Transcript of a Conference Call on USA Article IV Consultation
July 26, 2013
Washington, D.C.Friday, July 26, 2013
MR. ANSPACH: Hello, everybody. This is Raphael Anspach, with the IMF’s Communications Department. Thank you for joining this teleconference on the 2013 U.S. Article IV . You’ve seen the documents that we provided to you under embargo. The embargo is on until 10:30 Washington time today. That also applies to the comments made at this teleconference.
With me today to lead this teleconference, I have Mr. Gian Maria Milesi-Ferretti who’s the IMF Mission Chief for the U.S.A. and Deputy Director of the IMF’s Western Hemisphere department and Mr. Roberto Cardarelli who’s the Division Chief of the IMF’s North American Division in the same department.
Before we take your questions, Mr. Gian Maria Milesi-Ferretti will have some introductory remarks and then we’ll be happy to field your questions.
Gian Maria, would you like to start, please?
MR. MILESI-FERRETTI: Thank you all and good morning. I will just say a few words since you’ve had an opportunity to look at the report.
So, if we look at the outlook for the U.S. economy, we have a forecast for modest growth this year, 1.7 percent on a period-average basis, and an acceleration of growth to 2.7 percent next year. Now despite the fact that growth this year is forecast to be quite a bit slower than last year, I would say that overall the tone of our assessment of the outlook is better. We think there is more underlying strength in the U.S. economy, and we think that the reason why growth this year is going to be low is the very large reduction in the fiscal deficit, with tax increases and the expenditure cuts that have taken a toll on economic activity. As this contraction from the fiscal side is forecast to wane over next year, we see more resilient private sector demand asserting itself and growth accelerating to close to 3 percent during this period.
Our assessment of the fiscal situation in the U.S. has had two colors if you want. On one hand there is an underlying improvement in fiscal accounts. Those are reflected both in the fact that overall fiscal deficit has been declining very rapidly, but also that the longer term outlook for expenditures and revenue has improved somewhat thanks to a lower rate of growth in health care costs than previously forecast and also more buoyant revenues than previously forecast.
Now this is the positive. Still we see two problems. One is that you have excessively rapid fiscal consolidation in the short run. As I mentioned the recovery is still weak, yet you have a very large reduction in the deficit. We think that it would be more advisable to have a slower pace of fiscal consolidation in the short run that would allow the recovery to take hold. And instead what we still need is more action to reduce the longer run pressures on the budget, and those are reflected primarily in spending for entitlements. And we think that reforms that are designed to slow the rate of growth of entitlement spending and to balance with some increase in revenues would help put U.S. public finances finally on a sustainable basis over the longer term. As I said, over the short term, things are looking better, also thanks to the fact that interest costs are very low. But you still have a long-term problem.

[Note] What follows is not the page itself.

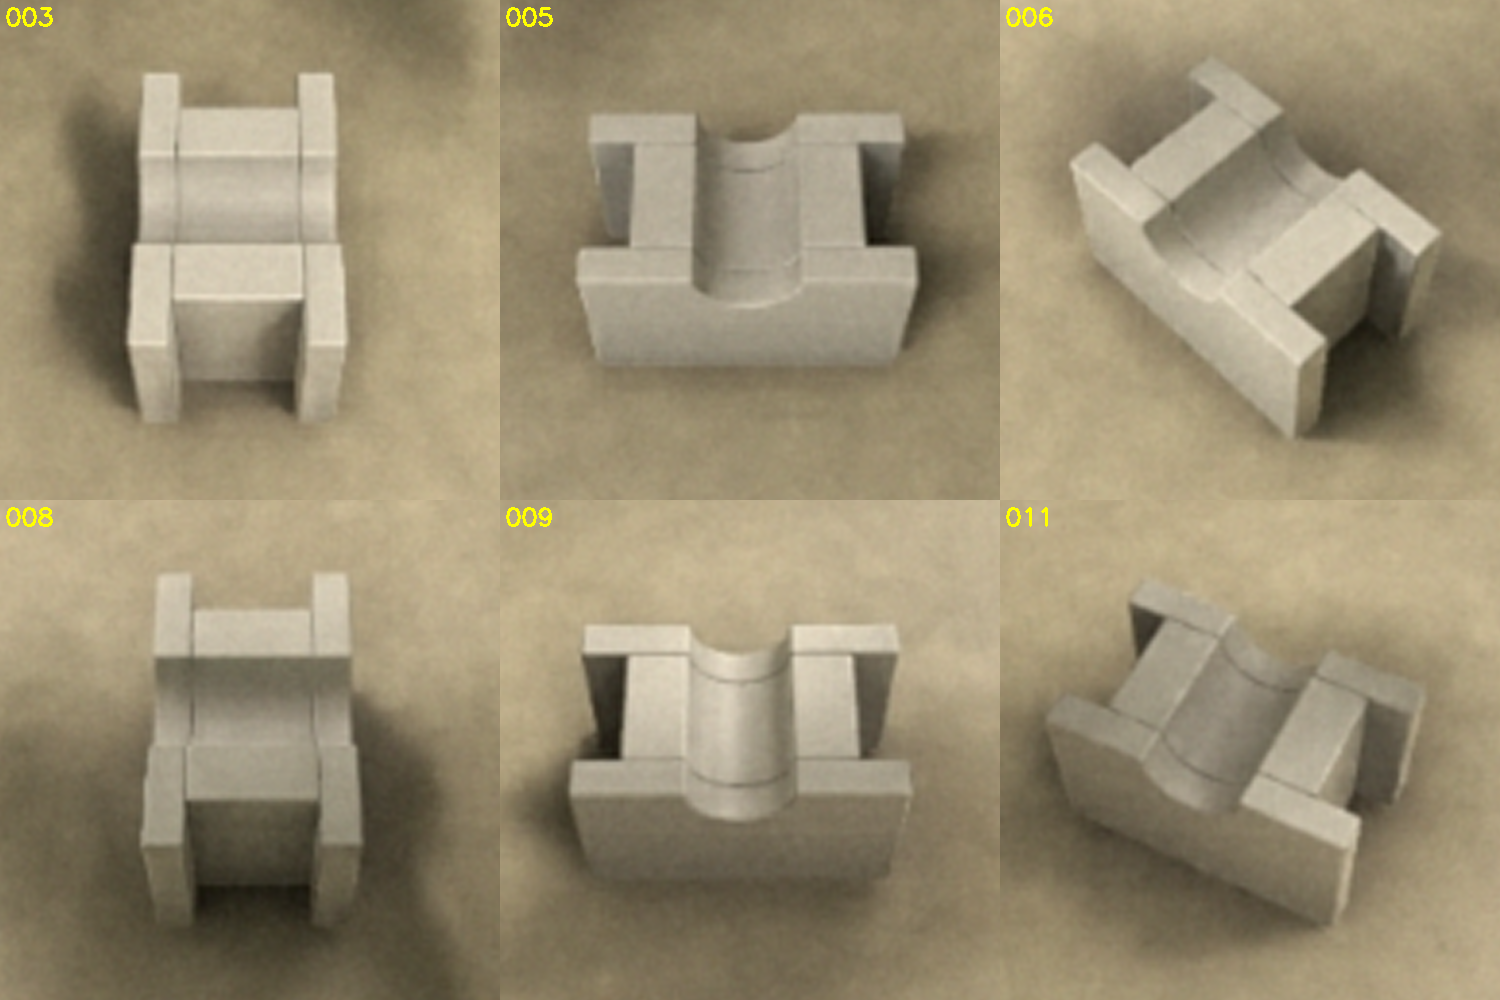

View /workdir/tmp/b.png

Monetary policy has been -appropriately-, extremely supportive of the recovery. It has helped the recovery of the housing market, which is really the key underlying feature of the recovery in private sector demand both because of the recovering construction and because of the positive effects of the recovering house prices on household balance sheets.
We think that the strategy of the Federal Reserve to condition the pace of reduction in its purchases of assets to the performance of the economy is wise and a key to maintain the needed momentum for the recovery. Close attention needs to be paid, of course, to the financial stability considerations in an environment in which interest rates have been low for long. We’ve had a bout of volatility in recent weeks that shows that even with a clear strategy and clear conditions, you can have periods of volatility and financial institutions and, of course, the regulators need to be ready for that.
On the financial sector outlook, I would like to say that over the past few weeks we’ve had a number of important measures that we had been pressing for that have been adopted on a final basis. I would want to mention the Basel III capital requirements with the final regulations issued just a couple of weeks ago. Also the process of designation of systemically important non-bank financial institutions is coming to a conclusion with the first institutions being singled out for enhanced supervision. We think that is very important.
And as you know, the U.S. plays a crucial role in global financial markets, and it is extremely important for good function in the global financial systems that the international financial reform agenda is closely coordinated. And in this regard we are very encouraged by the recent news on the agreement in the area of over-the-counter derivatives that has been reached by the Commodity Futures Trading Commission with international counterparts.
I think I’ll stop here, and I’m happy to take your questions.
QUESTIONER: Yes, good morning and thanks for doing this. My question goes to the political area. The report says that political gridlock in Congress makes problems for legislative action clear, and this obviously will affect or could affect the economic outlook for next year. And the question basically is how much the upcoming political fight about the debt [ceiling] and the deficit reduction could weigh in in this regard, especially because so far it doesn’t seem like there could be an agreement between the Republicans and the Democrats in the White House?
MR. MILESI-FERRETTI: Thank you very much for your question. Yes, there are clearly differences in views on the appropriate strategy for fiscal policy going forward within Congress. I would want to, if you’ll allow me to split your question in two parts. Let me deal first with the debt ceiling. I think we had a major bout of financial instability and a slowdown in growth associated with what happened over the summer of 2011, and we are confident this is an experience that nobody wants to repeat. And we think, therefore, that there is every reason not to want to create any tension around the creditworthiness of the U.S. government by prolonging an impasse over the debt ceiling. It’s something that is absolutely essential to solve successfully, the earlier the better for the financial markets, but [also] for the real economy [and] confidence. But we are also confident that the importance of this is not lost among decision makers.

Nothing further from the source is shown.